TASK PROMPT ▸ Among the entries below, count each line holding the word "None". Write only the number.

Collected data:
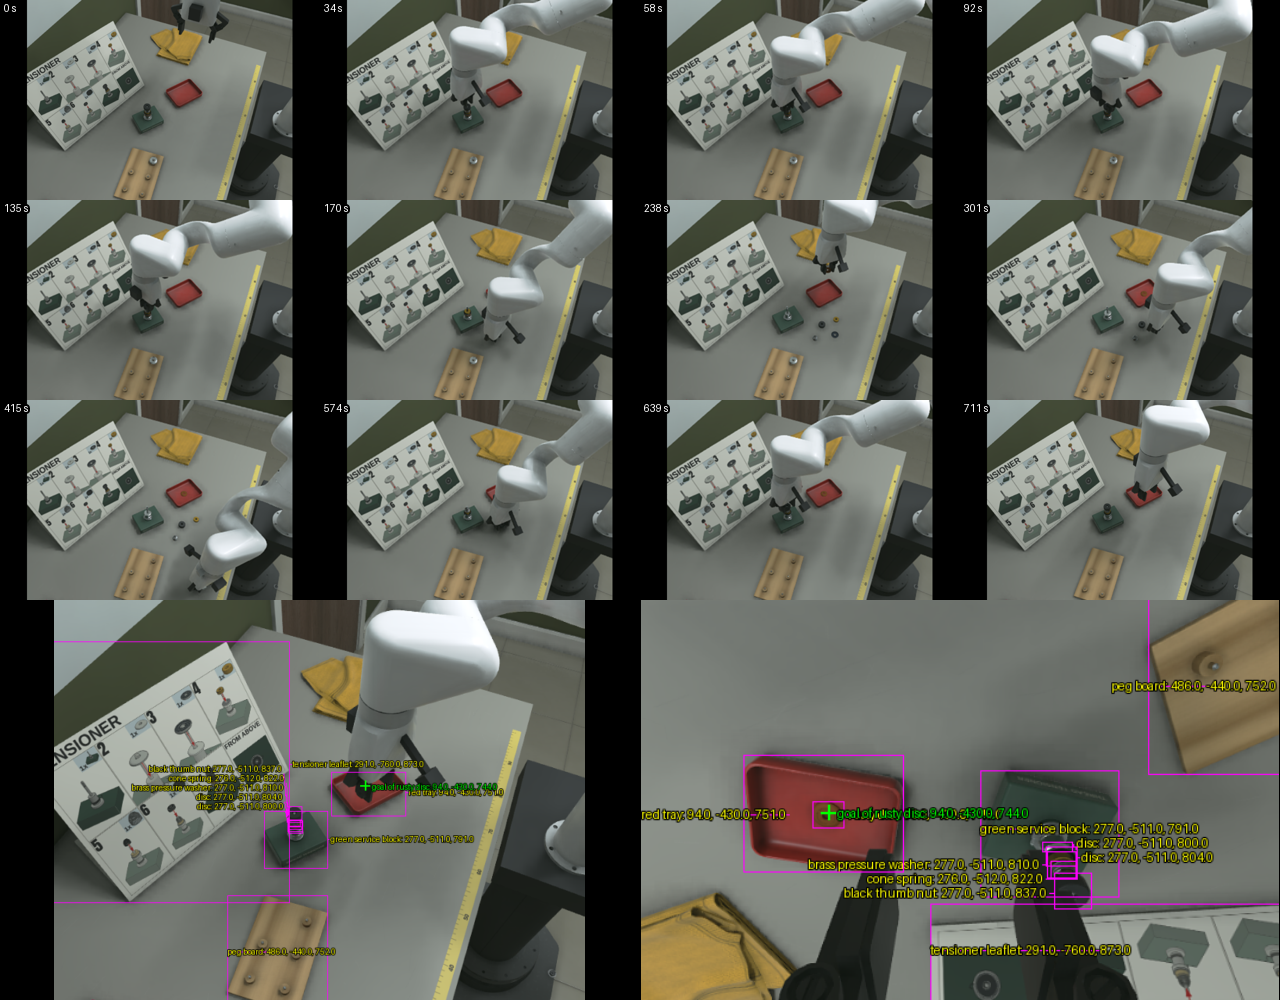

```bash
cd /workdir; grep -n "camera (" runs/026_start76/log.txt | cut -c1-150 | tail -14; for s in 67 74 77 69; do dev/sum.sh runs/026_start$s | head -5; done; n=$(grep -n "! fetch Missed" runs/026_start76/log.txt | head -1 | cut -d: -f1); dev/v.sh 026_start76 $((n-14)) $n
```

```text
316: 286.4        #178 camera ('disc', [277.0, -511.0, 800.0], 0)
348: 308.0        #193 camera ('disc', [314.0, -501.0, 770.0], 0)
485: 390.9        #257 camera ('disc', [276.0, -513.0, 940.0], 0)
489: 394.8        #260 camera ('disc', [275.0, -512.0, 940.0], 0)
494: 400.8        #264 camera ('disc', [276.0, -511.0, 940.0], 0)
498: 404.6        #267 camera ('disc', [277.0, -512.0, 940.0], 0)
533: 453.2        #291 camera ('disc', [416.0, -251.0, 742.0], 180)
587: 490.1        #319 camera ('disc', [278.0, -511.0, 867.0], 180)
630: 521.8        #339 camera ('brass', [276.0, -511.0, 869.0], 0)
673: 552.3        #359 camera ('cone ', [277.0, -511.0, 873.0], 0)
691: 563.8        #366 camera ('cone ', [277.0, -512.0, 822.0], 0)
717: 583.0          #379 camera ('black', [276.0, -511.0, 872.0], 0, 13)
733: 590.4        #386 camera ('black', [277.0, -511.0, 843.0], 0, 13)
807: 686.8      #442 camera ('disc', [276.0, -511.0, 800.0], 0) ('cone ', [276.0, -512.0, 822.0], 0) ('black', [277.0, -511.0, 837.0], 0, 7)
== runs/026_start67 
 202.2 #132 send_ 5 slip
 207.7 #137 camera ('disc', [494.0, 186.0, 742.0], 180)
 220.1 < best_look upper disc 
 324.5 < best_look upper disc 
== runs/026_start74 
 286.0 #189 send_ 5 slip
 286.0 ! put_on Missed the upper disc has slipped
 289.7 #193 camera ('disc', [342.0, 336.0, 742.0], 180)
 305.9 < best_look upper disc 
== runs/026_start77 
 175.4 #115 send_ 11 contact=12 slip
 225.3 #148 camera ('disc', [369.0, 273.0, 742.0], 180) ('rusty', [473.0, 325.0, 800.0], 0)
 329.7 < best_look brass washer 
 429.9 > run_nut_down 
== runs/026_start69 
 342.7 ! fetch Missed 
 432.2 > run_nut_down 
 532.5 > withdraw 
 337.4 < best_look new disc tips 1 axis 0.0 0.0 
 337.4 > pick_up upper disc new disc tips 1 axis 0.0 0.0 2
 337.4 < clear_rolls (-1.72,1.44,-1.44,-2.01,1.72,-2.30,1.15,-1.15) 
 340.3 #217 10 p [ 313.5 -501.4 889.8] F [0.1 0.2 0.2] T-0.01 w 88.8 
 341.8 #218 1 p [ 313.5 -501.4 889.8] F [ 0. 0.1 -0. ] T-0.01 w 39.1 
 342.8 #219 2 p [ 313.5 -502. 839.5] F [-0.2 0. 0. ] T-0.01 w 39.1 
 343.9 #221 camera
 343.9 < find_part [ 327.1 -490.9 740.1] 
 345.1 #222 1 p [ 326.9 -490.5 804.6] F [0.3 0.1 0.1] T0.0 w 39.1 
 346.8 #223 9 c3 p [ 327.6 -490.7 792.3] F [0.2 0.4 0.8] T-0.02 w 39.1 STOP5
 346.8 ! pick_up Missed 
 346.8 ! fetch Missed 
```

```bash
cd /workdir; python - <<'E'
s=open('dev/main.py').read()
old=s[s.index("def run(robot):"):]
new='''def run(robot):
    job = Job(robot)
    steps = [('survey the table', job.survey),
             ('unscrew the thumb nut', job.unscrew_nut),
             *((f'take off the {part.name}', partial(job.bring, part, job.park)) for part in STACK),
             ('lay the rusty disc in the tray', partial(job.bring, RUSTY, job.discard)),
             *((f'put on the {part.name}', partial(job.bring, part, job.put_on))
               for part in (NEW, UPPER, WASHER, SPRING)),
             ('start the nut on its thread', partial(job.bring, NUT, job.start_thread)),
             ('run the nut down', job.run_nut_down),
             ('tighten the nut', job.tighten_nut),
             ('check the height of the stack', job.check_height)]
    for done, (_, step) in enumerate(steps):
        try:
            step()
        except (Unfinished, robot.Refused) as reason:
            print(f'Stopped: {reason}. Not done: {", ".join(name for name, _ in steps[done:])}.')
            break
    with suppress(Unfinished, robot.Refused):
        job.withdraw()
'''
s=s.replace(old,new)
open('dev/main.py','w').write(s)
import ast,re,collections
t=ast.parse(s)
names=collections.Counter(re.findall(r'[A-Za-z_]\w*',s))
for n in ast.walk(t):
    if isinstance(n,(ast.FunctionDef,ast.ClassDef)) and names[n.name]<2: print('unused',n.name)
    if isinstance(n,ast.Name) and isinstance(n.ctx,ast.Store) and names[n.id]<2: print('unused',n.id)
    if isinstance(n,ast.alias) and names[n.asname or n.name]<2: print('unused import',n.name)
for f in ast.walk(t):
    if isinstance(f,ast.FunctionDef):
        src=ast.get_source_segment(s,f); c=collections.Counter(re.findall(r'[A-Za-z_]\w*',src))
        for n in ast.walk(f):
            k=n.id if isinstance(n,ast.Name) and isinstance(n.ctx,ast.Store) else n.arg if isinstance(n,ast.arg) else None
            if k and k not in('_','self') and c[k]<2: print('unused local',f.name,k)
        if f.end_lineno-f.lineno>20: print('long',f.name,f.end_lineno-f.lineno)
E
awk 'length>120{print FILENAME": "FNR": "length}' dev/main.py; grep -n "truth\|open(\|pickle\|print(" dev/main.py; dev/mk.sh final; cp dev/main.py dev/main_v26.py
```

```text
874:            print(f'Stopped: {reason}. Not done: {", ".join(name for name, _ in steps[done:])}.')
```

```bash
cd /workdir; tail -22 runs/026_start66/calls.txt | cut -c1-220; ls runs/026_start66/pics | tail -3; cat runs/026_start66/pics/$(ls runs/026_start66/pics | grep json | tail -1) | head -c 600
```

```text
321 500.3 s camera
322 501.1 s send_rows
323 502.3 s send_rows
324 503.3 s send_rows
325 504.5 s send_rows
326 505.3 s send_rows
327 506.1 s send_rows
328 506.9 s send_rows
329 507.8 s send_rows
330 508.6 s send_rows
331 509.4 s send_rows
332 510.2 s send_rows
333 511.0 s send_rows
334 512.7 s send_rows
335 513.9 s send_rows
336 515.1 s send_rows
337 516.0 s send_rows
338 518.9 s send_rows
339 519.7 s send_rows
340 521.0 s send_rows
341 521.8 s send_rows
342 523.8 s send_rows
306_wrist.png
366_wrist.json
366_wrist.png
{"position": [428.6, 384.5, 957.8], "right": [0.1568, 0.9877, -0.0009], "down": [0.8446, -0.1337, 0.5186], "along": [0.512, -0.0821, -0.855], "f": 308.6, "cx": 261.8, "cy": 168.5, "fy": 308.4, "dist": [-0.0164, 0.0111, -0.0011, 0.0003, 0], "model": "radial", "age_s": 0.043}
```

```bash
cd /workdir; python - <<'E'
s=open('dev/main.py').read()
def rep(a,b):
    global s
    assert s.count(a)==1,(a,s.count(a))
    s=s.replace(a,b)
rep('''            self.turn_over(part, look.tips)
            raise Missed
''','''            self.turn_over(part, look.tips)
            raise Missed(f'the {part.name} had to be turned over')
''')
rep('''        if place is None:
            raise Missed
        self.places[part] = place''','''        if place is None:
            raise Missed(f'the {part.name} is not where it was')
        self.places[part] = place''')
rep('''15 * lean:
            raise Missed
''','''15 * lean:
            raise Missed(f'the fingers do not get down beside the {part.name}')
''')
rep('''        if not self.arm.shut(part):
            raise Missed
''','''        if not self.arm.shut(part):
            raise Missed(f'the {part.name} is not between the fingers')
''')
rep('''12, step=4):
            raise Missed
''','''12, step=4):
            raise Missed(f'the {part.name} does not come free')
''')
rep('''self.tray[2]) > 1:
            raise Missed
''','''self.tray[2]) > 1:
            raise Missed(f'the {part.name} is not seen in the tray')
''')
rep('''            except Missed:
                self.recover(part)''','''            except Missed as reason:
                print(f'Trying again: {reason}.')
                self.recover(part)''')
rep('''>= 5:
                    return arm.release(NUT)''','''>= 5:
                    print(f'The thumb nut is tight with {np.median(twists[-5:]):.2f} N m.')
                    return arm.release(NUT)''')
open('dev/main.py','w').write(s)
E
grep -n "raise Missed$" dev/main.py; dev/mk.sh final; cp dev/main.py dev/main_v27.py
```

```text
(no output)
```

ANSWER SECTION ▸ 3